Security

Tenant Isolation: Why Your Accounting Data Deserves Its Own Database

By CashSheet Team··5 min read
Tenant Isolation: Why Your Accounting Data Deserves Its Own Database

The problem with shared databases

Most SaaS platforms store every customer's data in the same database, separated by a tenant_id column. It's cheaper to operate. It's also one WHERE clause away from a data leak.

Row-level security bugs, ORM misconfigurations, admin panel accidents — the history of SaaS breaches is full of cases where one customer saw another's data because the application layer failed to filter correctly.

How CashSheet isolates tenants

Every CashSheet customer gets their own dedicated Postgres database, their own application containers, and their own subdomain. The isolation boundary is at the infrastructure layer, not the application layer.
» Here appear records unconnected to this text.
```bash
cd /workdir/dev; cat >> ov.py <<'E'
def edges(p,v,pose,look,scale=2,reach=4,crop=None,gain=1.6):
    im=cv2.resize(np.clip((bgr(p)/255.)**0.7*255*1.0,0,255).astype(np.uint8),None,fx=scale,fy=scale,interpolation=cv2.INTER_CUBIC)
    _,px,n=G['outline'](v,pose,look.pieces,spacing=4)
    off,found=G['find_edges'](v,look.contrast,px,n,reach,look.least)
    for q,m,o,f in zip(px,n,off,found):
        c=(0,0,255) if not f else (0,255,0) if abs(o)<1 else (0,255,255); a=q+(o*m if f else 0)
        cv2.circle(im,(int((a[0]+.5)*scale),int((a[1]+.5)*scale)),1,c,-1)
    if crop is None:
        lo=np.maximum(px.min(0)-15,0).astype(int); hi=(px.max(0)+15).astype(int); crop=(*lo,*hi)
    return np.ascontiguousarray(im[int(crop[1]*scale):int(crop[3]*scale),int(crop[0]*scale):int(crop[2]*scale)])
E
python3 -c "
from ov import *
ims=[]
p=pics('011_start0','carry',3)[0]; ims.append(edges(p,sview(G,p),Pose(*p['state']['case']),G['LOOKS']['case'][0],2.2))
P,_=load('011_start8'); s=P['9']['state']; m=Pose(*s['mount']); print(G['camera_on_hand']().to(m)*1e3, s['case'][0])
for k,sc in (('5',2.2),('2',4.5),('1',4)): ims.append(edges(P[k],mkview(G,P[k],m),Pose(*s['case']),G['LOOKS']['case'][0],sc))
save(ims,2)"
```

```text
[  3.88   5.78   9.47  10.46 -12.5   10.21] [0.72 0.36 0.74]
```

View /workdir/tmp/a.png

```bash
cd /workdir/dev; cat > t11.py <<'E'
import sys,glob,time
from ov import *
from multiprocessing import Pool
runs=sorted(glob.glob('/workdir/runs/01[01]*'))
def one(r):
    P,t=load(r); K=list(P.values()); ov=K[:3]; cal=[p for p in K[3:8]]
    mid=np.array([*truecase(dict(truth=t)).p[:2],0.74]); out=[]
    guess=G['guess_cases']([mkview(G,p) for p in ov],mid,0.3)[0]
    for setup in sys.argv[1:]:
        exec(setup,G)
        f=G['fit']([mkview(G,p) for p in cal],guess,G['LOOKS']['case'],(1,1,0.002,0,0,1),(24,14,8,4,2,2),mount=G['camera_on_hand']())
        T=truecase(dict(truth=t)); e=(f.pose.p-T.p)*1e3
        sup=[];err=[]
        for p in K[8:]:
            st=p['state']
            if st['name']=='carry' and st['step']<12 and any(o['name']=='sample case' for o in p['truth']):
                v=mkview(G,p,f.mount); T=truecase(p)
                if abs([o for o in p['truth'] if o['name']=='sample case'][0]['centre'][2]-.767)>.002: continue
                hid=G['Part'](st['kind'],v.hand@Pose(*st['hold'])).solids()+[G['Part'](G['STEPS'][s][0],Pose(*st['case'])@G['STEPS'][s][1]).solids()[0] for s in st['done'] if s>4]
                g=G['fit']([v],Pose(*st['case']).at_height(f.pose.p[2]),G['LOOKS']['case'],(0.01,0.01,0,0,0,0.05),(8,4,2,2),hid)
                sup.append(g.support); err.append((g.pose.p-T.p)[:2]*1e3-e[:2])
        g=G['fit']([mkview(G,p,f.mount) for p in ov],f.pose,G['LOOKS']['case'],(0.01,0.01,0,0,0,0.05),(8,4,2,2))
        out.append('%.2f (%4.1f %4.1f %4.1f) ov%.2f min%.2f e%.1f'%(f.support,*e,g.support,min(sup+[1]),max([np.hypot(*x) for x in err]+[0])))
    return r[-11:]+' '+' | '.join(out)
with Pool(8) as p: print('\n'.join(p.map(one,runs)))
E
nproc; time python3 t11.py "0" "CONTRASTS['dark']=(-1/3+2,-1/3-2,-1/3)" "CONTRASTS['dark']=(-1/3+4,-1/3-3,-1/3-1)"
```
Even if there were a bug in the application code that forgot a tenant filter — which we guard against — it physically cannot return another customer's rows because they don't exist in the same database.

What this means for you

Your financial data — journal entries, customer records, vendor bills, production plans — lives in a database that belongs only to your organization. No other customer's queries touch it. No shared index scans, no noisy-neighbor performance issues, no cross-contamination risk.

It's the kind of architecture that enterprise on-prem systems have always provided. We just deliver it as a managed service.